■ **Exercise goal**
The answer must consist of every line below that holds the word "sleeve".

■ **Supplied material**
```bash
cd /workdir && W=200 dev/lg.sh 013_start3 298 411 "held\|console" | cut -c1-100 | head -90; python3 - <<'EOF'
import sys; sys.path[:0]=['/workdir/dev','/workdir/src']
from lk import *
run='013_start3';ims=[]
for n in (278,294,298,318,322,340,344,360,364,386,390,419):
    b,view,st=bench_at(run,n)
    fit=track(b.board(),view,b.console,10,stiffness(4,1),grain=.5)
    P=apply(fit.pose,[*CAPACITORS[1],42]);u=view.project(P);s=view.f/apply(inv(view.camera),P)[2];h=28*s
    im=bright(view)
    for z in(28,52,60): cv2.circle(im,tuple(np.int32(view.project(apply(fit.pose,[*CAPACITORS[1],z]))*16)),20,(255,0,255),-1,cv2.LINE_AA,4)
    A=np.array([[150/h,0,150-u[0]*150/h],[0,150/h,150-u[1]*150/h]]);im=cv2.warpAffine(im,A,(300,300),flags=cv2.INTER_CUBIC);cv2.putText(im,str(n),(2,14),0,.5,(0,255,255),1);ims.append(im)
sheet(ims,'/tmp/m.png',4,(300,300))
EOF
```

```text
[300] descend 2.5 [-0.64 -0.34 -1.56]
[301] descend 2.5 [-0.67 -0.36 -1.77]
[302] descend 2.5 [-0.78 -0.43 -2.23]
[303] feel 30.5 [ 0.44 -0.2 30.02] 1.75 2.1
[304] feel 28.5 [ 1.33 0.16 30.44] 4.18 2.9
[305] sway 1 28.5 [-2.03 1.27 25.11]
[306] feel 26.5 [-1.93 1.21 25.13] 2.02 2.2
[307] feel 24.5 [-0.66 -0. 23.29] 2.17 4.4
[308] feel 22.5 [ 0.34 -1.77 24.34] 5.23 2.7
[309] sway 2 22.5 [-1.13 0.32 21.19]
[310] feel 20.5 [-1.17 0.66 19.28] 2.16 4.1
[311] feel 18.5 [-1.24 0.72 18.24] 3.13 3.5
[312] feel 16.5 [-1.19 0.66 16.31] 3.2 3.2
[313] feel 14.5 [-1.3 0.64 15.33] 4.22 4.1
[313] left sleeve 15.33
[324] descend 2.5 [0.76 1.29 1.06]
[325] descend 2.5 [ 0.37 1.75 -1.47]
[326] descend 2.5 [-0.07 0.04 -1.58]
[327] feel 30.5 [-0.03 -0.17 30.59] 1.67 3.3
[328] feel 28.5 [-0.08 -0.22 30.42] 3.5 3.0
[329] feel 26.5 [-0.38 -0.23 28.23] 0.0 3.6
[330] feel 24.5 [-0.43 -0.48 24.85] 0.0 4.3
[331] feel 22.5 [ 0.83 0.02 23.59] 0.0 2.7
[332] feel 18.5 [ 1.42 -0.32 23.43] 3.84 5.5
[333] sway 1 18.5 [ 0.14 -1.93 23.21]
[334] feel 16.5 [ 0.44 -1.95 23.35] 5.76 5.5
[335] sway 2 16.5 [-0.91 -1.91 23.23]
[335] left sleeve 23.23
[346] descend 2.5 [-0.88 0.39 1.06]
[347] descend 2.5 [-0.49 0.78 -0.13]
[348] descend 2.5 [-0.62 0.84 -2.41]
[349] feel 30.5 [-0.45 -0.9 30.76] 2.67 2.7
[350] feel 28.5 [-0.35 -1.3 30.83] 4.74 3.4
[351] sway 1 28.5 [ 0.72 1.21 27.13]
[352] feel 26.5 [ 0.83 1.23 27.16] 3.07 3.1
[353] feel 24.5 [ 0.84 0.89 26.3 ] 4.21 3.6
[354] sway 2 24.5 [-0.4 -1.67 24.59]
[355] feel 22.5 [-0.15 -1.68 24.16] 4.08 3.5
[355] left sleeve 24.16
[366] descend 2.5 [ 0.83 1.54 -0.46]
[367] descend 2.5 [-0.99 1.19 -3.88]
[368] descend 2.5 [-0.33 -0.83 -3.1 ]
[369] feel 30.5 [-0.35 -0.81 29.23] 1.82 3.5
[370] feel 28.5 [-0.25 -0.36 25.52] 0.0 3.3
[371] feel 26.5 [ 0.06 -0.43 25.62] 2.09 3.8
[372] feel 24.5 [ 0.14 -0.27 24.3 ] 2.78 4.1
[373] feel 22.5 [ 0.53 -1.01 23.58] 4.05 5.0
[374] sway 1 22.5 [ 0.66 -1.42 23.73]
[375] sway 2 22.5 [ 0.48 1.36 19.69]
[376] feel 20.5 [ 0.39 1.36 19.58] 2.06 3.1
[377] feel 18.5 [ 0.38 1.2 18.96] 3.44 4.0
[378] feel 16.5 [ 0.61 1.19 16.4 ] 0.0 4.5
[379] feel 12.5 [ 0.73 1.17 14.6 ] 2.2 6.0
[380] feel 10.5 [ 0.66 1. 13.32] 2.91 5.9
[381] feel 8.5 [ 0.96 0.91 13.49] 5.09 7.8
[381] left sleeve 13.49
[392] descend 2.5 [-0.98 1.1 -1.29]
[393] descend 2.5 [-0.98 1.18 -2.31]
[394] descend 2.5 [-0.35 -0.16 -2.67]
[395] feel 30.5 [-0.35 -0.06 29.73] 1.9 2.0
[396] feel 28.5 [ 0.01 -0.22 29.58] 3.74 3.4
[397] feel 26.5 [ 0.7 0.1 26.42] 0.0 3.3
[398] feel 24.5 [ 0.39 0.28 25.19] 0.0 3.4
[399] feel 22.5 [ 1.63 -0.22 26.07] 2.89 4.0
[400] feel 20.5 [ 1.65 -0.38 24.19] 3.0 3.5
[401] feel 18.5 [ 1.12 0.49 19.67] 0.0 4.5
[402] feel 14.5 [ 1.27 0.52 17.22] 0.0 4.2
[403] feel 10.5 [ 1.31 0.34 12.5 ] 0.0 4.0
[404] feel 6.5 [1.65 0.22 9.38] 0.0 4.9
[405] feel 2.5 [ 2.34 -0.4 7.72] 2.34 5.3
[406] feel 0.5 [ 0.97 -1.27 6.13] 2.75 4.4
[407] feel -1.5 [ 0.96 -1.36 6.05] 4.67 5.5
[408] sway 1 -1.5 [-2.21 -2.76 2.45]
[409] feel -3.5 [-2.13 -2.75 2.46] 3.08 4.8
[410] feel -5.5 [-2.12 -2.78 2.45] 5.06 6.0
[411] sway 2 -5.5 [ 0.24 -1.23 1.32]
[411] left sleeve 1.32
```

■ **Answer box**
[313] left sleeve 15.33
[335] left sleeve 23.23
[355] left sleeve 24.16
[381] left sleeve 13.49
[411] left sleeve 1.32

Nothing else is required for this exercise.